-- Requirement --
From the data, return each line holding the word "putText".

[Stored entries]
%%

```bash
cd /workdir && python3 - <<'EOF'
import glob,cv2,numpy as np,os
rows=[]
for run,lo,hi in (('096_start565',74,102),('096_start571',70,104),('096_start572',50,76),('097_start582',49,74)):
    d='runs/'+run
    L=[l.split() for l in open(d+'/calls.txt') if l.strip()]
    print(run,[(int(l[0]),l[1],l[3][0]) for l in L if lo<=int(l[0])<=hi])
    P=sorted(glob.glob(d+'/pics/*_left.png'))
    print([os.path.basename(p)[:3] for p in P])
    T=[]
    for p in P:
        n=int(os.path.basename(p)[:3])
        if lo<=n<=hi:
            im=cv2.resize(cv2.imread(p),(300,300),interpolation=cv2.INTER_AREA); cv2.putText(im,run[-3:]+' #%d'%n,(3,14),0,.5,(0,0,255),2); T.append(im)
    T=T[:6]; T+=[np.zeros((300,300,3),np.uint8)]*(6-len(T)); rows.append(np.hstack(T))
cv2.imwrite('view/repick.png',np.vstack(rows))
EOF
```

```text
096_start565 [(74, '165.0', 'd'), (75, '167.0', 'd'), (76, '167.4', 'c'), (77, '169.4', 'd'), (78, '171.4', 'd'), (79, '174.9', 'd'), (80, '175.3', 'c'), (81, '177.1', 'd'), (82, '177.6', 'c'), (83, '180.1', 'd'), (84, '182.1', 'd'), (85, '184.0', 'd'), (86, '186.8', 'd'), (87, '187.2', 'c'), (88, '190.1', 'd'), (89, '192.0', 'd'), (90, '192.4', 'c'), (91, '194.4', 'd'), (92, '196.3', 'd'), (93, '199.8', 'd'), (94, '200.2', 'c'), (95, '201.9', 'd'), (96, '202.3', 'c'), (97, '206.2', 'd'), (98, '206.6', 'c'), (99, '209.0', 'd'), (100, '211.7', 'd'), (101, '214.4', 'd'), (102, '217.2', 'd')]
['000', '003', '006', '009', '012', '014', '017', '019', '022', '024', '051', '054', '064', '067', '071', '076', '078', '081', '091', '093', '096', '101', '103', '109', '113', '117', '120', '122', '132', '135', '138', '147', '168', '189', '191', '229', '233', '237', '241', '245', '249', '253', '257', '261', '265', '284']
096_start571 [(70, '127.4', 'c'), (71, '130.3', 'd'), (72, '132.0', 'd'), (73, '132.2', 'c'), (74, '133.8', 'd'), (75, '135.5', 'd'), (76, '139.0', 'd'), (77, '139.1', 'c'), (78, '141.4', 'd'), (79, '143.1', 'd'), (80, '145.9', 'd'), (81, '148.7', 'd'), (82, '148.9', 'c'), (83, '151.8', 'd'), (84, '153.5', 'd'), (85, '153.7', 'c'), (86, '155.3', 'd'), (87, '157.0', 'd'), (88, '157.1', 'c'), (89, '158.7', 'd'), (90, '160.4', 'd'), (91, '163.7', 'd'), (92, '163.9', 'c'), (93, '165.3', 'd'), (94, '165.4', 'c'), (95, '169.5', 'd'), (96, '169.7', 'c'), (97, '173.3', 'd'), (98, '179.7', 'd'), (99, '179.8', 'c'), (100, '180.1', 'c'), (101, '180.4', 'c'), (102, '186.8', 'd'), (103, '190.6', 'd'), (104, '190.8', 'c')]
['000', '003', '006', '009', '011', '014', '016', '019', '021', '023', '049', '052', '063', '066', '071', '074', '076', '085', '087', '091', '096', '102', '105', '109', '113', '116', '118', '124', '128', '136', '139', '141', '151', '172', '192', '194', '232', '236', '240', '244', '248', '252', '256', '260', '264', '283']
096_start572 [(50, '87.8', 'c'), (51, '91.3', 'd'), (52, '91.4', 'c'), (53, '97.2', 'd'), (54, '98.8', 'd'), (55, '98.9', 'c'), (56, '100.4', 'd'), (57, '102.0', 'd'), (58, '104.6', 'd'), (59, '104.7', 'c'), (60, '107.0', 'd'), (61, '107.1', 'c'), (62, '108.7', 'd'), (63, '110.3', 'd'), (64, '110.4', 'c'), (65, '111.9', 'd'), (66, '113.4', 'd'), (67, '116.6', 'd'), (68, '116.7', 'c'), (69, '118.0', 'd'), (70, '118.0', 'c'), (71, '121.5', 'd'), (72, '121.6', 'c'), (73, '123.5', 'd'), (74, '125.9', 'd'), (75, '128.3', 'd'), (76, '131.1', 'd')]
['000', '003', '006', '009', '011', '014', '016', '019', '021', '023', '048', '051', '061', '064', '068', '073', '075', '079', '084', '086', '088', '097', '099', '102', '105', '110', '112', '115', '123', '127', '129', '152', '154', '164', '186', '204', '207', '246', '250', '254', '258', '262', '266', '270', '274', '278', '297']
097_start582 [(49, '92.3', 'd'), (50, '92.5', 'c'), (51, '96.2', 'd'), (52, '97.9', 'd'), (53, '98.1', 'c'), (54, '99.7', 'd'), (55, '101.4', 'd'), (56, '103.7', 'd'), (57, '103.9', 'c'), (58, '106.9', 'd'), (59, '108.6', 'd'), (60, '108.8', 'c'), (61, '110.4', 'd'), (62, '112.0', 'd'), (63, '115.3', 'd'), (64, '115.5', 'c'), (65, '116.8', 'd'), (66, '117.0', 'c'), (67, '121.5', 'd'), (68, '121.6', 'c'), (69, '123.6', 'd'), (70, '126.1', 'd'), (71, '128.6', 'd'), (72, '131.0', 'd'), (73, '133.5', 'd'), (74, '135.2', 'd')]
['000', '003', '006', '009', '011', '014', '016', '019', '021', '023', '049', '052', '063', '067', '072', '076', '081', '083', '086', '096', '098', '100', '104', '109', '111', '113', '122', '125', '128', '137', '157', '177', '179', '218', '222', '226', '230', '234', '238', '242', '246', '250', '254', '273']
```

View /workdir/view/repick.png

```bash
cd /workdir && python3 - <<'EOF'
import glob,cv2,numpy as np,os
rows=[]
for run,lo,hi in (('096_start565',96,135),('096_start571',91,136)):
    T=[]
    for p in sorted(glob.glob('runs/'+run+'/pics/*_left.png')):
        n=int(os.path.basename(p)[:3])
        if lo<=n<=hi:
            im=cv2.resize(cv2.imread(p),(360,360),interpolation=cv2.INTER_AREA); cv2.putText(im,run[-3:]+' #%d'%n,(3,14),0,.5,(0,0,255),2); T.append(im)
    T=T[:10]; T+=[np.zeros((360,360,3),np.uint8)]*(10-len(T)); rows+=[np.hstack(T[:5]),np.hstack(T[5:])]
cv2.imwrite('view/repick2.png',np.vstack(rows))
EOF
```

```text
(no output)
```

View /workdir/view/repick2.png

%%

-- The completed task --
            im=cv2.resize(cv2.imread(p),(300,300),interpolation=cv2.INTER_AREA); cv2.putText(im,run[-3:]+' #%d'%n,(3,14),0,.5,(0,0,255),2); T.append(im)
            im=cv2.resize(cv2.imread(p),(360,360),interpolation=cv2.INTER_AREA); cv2.putText(im,run[-3:]+' #%d'%n,(3,14),0,.5,(0,0,255),2); T.append(im)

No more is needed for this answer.